Pour bien appréhender la demande de la FEBIAC, il s’agit tout à la fois de déterminer si la situation du marché belge est aussi catastrophique que la fédération automobile le laisse croire et de s’interroger sur le bien-fondé du système de prime demandé.

C’est l’exercice auquel s’est livrée la fédération IEW. Elle a fait part de son analyse aux trois Ministres concernés (Finances, Economie et Energie-climat), dont les deux premiers se sont, dès l’annonce de la FEBIAC, positionnés en faveur de la prime de recyclage…

Le marché automobile mondial sous le choc

Le secteur automobile mondial a fortement souffert de la crise financière. Les marchés américain, européen et japonais ont enregistré un net recul en 2008, tendance qui semble se confirmer en janvier 2009. Le marché étasunien s’est véritablement effondré l’année passée (moins 18% par rapport à 2007), surtout sur la fin de l’année (décembre 2008 en recul de 35% par rapport à décembre 2007). Le marché japonais, quant à lui, a mieux supporté le choc, avec un recul de 5,2% sur l’année, de même que le marché européen, dont le recul a été de 7,9%. La relativement bonne tenue du marché européen est notamment attribuable aux scores positifs de onze pays : sept nouveaux Etats-membres, la Suisse et trois pays membres de l’ex Europe des Quinze, dont la Belgique.

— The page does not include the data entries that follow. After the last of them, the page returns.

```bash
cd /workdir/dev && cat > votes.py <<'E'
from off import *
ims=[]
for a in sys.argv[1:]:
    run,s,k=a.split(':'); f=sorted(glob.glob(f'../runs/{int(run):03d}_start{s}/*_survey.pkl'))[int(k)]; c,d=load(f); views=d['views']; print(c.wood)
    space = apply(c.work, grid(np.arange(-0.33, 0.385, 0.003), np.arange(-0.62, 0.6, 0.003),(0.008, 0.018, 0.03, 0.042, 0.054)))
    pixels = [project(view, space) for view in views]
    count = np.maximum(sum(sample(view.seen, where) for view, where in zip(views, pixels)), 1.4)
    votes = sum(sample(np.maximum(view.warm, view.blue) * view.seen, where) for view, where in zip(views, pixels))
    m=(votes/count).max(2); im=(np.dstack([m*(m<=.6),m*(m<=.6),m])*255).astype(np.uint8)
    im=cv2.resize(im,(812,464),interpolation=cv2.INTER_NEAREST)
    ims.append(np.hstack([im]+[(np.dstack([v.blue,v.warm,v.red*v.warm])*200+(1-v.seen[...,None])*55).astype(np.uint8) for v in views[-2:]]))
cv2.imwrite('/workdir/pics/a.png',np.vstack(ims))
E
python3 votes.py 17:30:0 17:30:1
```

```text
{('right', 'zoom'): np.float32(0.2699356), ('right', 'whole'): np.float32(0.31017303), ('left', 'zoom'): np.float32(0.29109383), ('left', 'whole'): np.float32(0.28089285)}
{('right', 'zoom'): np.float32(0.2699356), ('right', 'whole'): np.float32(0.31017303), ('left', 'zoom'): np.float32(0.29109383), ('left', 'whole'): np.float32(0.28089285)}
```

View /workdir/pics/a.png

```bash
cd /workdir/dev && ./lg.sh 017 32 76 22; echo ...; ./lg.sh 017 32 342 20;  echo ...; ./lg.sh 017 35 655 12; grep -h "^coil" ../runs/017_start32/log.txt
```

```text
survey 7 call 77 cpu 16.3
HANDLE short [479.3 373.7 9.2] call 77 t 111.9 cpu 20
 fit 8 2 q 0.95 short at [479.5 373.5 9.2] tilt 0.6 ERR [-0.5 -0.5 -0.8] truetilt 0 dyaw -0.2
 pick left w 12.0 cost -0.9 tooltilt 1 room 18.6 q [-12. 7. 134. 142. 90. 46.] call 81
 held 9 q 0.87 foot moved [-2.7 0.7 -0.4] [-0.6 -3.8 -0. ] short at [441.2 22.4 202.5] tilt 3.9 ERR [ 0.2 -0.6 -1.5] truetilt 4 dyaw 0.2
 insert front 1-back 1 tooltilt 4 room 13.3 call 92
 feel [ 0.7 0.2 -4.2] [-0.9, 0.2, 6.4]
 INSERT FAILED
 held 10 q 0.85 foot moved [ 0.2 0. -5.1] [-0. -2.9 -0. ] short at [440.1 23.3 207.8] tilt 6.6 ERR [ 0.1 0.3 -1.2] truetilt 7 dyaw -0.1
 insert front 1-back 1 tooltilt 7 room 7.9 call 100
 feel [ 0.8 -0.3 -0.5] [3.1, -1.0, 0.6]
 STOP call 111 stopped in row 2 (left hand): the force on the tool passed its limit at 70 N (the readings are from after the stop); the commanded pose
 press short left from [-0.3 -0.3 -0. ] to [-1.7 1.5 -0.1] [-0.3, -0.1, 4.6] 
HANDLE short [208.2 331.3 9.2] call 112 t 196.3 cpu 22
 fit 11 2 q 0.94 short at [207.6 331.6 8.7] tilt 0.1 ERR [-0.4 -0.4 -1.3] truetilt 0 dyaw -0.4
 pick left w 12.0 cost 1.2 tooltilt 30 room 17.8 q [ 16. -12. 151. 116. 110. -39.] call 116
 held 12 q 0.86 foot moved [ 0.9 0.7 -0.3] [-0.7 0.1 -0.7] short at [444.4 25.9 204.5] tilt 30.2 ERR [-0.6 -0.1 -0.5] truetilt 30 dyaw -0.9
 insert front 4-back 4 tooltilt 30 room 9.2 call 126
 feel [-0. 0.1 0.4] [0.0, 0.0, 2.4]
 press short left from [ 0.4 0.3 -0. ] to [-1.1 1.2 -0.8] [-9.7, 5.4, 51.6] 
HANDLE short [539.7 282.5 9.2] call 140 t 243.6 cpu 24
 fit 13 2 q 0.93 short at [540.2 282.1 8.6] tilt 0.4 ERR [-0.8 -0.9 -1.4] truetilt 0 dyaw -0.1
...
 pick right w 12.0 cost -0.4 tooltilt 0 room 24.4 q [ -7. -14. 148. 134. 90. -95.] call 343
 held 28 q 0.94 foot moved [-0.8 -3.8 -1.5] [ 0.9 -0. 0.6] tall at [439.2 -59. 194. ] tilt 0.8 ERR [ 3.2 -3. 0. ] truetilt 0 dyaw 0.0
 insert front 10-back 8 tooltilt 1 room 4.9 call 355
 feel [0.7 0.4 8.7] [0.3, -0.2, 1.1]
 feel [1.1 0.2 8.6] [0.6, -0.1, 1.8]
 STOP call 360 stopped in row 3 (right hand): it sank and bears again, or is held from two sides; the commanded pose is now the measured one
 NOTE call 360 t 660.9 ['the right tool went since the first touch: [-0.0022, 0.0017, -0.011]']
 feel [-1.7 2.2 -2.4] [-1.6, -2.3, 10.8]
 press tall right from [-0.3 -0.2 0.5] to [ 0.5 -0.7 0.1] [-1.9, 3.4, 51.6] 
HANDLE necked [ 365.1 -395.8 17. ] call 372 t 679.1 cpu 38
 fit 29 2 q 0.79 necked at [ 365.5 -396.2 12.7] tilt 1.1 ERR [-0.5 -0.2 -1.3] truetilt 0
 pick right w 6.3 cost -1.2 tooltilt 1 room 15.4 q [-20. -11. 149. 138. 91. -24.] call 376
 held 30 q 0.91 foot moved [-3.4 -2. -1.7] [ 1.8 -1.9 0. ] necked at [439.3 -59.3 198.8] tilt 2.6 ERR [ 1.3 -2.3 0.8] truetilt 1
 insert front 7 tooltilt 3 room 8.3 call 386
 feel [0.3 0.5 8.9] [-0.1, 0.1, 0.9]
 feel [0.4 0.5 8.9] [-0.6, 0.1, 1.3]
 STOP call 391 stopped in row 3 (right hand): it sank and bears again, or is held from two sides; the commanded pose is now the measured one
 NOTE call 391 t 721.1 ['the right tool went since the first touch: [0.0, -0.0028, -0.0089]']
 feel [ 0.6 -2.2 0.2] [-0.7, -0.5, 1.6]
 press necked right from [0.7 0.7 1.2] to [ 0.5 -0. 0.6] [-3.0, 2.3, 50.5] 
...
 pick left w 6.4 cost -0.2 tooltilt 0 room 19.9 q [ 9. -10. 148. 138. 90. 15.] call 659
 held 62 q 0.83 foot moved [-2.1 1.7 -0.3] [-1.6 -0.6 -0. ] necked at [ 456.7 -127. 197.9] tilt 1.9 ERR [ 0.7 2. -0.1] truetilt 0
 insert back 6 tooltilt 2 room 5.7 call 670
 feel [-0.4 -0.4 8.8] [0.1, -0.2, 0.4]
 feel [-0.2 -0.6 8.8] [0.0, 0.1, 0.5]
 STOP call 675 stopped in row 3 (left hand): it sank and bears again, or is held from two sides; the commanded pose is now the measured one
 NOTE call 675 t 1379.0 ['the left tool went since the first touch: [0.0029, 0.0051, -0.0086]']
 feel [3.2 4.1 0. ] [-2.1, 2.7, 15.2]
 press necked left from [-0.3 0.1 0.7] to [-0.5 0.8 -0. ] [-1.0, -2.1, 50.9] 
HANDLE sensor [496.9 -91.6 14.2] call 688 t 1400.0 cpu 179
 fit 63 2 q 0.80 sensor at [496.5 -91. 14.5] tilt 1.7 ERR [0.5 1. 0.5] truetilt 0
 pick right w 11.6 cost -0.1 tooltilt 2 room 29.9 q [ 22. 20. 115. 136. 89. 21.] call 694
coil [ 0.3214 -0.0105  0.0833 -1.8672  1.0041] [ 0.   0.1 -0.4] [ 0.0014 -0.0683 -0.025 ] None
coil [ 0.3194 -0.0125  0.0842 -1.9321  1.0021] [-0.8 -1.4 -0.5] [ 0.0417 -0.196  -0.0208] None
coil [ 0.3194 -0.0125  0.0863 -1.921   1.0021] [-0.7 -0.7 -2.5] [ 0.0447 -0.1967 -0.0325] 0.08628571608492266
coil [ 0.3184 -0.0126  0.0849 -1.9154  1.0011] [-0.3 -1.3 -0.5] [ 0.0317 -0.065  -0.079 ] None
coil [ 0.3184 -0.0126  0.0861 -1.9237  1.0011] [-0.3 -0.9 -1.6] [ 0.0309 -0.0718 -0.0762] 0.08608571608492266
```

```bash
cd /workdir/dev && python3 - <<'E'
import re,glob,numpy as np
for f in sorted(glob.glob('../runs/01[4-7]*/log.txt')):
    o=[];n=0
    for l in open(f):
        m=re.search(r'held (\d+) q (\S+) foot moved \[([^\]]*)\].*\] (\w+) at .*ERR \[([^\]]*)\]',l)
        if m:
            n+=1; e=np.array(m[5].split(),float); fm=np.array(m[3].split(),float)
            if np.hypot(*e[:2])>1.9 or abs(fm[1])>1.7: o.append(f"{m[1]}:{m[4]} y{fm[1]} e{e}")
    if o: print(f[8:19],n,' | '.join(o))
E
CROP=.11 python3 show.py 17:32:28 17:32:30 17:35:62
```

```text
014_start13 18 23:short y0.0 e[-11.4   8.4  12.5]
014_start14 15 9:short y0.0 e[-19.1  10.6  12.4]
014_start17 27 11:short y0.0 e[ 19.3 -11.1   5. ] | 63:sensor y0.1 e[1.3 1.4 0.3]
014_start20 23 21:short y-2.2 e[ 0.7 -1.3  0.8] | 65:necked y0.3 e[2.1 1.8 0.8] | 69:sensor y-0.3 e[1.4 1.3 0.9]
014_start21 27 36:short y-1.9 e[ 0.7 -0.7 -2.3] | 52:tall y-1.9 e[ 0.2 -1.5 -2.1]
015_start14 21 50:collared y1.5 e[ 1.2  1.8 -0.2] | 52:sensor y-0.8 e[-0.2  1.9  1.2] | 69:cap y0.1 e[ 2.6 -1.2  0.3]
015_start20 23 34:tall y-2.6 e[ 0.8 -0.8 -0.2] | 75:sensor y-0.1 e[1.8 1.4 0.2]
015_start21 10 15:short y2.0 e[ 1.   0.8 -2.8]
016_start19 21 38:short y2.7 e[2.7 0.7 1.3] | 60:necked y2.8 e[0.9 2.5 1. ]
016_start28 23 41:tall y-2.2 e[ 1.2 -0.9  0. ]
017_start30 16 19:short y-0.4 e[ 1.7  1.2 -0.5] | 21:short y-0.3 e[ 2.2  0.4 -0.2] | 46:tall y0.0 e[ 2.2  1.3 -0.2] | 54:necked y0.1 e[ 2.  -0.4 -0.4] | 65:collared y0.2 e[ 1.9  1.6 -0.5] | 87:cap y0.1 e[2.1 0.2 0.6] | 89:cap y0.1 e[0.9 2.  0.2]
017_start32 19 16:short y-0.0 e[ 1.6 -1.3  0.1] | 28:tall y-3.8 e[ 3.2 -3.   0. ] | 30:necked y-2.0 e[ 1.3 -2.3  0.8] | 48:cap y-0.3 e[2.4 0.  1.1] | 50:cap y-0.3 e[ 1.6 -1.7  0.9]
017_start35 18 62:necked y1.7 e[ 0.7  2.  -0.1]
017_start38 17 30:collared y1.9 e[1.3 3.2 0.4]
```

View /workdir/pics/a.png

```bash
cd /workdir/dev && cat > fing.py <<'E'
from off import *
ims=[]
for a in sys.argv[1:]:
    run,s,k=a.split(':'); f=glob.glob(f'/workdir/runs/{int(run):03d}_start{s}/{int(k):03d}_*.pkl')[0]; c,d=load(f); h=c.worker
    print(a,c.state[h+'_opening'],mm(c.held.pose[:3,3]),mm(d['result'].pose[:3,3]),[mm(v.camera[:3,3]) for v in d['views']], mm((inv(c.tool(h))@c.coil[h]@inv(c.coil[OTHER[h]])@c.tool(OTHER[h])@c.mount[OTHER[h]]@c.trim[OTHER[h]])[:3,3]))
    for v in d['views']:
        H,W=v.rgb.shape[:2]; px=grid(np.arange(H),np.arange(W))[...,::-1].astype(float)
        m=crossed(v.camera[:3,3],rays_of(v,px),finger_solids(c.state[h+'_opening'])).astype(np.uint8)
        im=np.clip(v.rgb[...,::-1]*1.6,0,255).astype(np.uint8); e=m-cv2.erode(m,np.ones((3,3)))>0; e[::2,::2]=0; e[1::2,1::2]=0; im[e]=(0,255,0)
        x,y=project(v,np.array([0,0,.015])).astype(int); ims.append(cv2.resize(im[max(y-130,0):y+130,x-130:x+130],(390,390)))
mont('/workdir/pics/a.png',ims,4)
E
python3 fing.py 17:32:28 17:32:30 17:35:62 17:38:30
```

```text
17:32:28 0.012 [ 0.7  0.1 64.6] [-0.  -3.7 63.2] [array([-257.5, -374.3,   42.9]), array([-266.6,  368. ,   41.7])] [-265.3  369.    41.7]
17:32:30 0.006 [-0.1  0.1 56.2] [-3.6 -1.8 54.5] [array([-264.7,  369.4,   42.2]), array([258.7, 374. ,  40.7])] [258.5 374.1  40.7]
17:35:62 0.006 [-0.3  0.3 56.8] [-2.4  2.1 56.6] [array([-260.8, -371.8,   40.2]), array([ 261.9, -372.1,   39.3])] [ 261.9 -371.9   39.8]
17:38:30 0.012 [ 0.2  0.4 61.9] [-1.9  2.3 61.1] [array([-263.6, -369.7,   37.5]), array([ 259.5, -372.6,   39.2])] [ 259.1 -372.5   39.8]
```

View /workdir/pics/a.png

Le marché automobile belge résiste vaillamment

Globalement, la Belgique enregistre une croissance de son marché de 2,1% sur l’année 2008, malgré un recul s’étant manifesté sur les trois derniers mois de l’année (-6,83% en octobre, -16,42% en novembre et -7,84% en décembre) et semblant se confirmer en janvier 2009 (en recul de 16,11% par rapport à janvier 2008).

Avant de tirer des conclusions alarmistes sur base des données des quatre derniers mois, il est indispensable de recadrer ceux-ci dans le contexte général du marché automobile belge. Avec 47.690 voitures neuves immatriculées en janvier 2009, le secteur a renoué avec les chiffres de janvier 2004, après avoir connu un pic marqué à 58.128 véhicules en 2006. La figure 1 met en relief le caractère cyclique du marché. Cette dernière caractéristique, conjuguée à un effet de saturation du parc (le taux de motorisation en Belgique est de 480 voitures pour 1000 habitants), incitait la FEBIAC à la prudence en janvier 2008 :

« les beaux résultats du mois de janvier constituent déjà un signal très positif. Compte tenu des chiffres record de 2006 et 2007, ainsi que du mouvement cyclique du marché, FEBIAC s’attend cette année à des ventes automobiles légèrement inférieures à celles des deux dernières années. Selon nos prévisions, le nombre d’immatriculations de voitures neuves devrait atteindre près de 500.000 unités cette année, de sorte que 2008 figurerait dans le top 5 des années record en termes de nombre d’immatriculations de voitures neuves »[[FEBIAC, 01/02/2008 : http://www.febiac.be/public/pressreleases.aspx?ID=597&lang=FR]].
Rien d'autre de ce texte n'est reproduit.